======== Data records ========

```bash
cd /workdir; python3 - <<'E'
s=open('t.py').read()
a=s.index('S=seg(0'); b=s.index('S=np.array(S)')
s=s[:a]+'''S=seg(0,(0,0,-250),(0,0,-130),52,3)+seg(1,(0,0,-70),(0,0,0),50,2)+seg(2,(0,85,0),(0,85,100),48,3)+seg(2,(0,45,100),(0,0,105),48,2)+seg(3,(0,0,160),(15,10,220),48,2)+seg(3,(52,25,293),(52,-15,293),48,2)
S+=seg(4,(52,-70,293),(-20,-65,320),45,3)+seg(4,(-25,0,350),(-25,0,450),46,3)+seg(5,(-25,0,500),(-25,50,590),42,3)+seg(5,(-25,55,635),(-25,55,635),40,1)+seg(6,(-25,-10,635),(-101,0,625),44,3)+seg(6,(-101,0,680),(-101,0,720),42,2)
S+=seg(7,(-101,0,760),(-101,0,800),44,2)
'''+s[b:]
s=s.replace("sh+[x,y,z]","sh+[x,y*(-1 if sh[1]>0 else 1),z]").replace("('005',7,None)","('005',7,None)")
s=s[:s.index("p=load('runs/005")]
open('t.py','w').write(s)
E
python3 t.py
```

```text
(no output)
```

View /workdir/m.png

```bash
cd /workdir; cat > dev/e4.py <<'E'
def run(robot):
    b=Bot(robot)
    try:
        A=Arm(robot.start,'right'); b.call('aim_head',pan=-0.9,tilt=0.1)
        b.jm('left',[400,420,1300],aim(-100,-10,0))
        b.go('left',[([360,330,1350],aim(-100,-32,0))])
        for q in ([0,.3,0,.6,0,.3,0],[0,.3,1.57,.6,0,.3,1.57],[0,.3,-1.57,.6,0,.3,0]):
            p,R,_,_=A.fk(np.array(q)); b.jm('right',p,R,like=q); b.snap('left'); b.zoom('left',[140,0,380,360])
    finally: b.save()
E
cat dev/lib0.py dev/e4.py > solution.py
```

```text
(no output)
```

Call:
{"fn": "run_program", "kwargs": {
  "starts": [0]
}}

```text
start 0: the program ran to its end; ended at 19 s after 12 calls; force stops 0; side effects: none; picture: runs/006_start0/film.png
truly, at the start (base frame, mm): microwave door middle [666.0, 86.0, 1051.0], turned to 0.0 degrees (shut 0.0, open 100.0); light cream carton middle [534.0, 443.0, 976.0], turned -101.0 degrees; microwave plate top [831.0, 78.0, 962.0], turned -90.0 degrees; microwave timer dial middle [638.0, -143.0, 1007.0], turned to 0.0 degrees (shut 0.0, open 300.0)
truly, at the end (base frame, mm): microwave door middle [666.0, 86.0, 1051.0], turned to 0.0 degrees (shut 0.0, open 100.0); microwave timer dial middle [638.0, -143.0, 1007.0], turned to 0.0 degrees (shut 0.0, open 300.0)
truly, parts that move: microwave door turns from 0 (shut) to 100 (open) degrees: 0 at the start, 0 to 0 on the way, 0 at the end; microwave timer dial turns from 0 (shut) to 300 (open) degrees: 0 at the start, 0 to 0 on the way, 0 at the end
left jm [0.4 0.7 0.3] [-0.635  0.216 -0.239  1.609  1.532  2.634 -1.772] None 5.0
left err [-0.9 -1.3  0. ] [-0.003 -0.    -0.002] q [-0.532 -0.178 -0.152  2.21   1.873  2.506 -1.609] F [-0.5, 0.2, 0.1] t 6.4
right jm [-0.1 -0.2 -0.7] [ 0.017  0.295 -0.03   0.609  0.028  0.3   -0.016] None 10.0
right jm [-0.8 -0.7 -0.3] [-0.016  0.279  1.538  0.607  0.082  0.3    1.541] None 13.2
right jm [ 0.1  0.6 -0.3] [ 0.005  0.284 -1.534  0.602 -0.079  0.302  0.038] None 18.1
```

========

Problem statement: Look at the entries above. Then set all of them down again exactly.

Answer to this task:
```bash
cd /workdir; python3 - <<'E'
s=open('t.py').read()
a=s.index('S=seg(0'); b=s.index('S=np.array(S)')
s=s[:a]+'''S=seg(0,(0,0,-250),(0,0,-130),52,3)+seg(1,(0,0,-70),(0,0,0),50,2)+seg(2,(0,85,0),(0,85,100),48,3)+seg(2,(0,45,100),(0,0,105),48,2)+seg(3,(0,0,160),(15,10,220),48,2)+seg(3,(52,25,293),(52,-15,293),48,2)
S+=seg(4,(52,-70,293),(-20,-65,320),45,3)+seg(4,(-25,0,350),(-25,0,450),46,3)+seg(5,(-25,0,500),(-25,50,590),42,3)+seg(5,(-25,55,635),(-25,55,635),40,1)+seg(6,(-25,-10,635),(-101,0,625),44,3)+seg(6,(-101,0,680),(-101,0,720),42,2)
S+=seg(7,(-101,0,760),(-101,0,800),44,2)
'''+s[b:]
s=s.replace("sh+[x,y,z]","sh+[x,y*(-1 if sh[1]>0 else 1),z]").replace("('005',7,None)","('005',7,None)")
s=s[:s.index("p=load('runs/005")]
open('t.py','w').write(s)
E
python3 t.py
```

```text
(no output)
```

View /workdir/m.png

```bash
cd /workdir; cat > dev/e4.py <<'E'
def run(robot):
    b=Bot(robot)
    try:
        A=Arm(robot.start,'right'); b.call('aim_head',pan=-0.9,tilt=0.1)
        b.jm('left',[400,420,1300],aim(-100,-10,0))
        b.go('left',[([360,330,1350],aim(-100,-32,0))])
        for q in ([0,.3,0,.6,0,.3,0],[0,.3,1.57,.6,0,.3,1.57],[0,.3,-1.57,.6,0,.3,0]):
            p,R,_,_=A.fk(np.array(q)); b.jm('right',p,R,like=q); b.snap('left'); b.zoom('left',[140,0,380,360])
    finally: b.save()
E
cat dev/lib0.py dev/e4.py > solution.py
```

```text
(no output)
```

Call:
{"fn": "run_program", "kwargs": {
  "starts": [0]
}}

```text
start 0: the program ran to its end; ended at 19 s after 12 calls; force stops 0; side effects: none; picture: runs/006_start0/film.png
truly, at the start (base frame, mm): microwave door middle [666.0, 86.0, 1051.0], turned to 0.0 degrees (shut 0.0, open 100.0); light cream carton middle [534.0, 443.0, 976.0], turned -101.0 degrees; microwave plate top [831.0, 78.0, 962.0], turned -90.0 degrees; microwave timer dial middle [638.0, -143.0, 1007.0], turned to 0.0 degrees (shut 0.0, open 300.0)
truly, at the end (base frame, mm): microwave door middle [666.0, 86.0, 1051.0], turned to 0.0 degrees (shut 0.0, open 100.0); microwave timer dial middle [638.0, -143.0, 1007.0], turned to 0.0 degrees (shut 0.0, open 300.0)
truly, parts that move: microwave door turns from 0 (shut) to 100 (open) degrees: 0 at the start, 0 to 0 on the way, 0 at the end; microwave timer dial turns from 0 (shut) to 300 (open) degrees: 0 at the start, 0 to 0 on the way, 0 at the end
left jm [0.4 0.7 0.3] [-0.635  0.216 -0.239  1.609  1.532  2.634 -1.772] None 5.0
left err [-0.9 -1.3  0. ] [-0.003 -0.    -0.002] q [-0.532 -0.178 -0.152  2.21   1.873  2.506 -1.609] F [-0.5, 0.2, 0.1] t 6.4
right jm [-0.1 -0.2 -0.7] [ 0.017  0.295 -0.03   0.609  0.028  0.3   -0.016] None 10.0
right jm [-0.8 -0.7 -0.3] [-0.016  0.279  1.538  0.607  0.082  0.3    1.541] None 13.2
right jm [ 0.1  0.6 -0.3] [ 0.005  0.284 -1.534  0.602 -0.079  0.302  0.038] None 18.1
```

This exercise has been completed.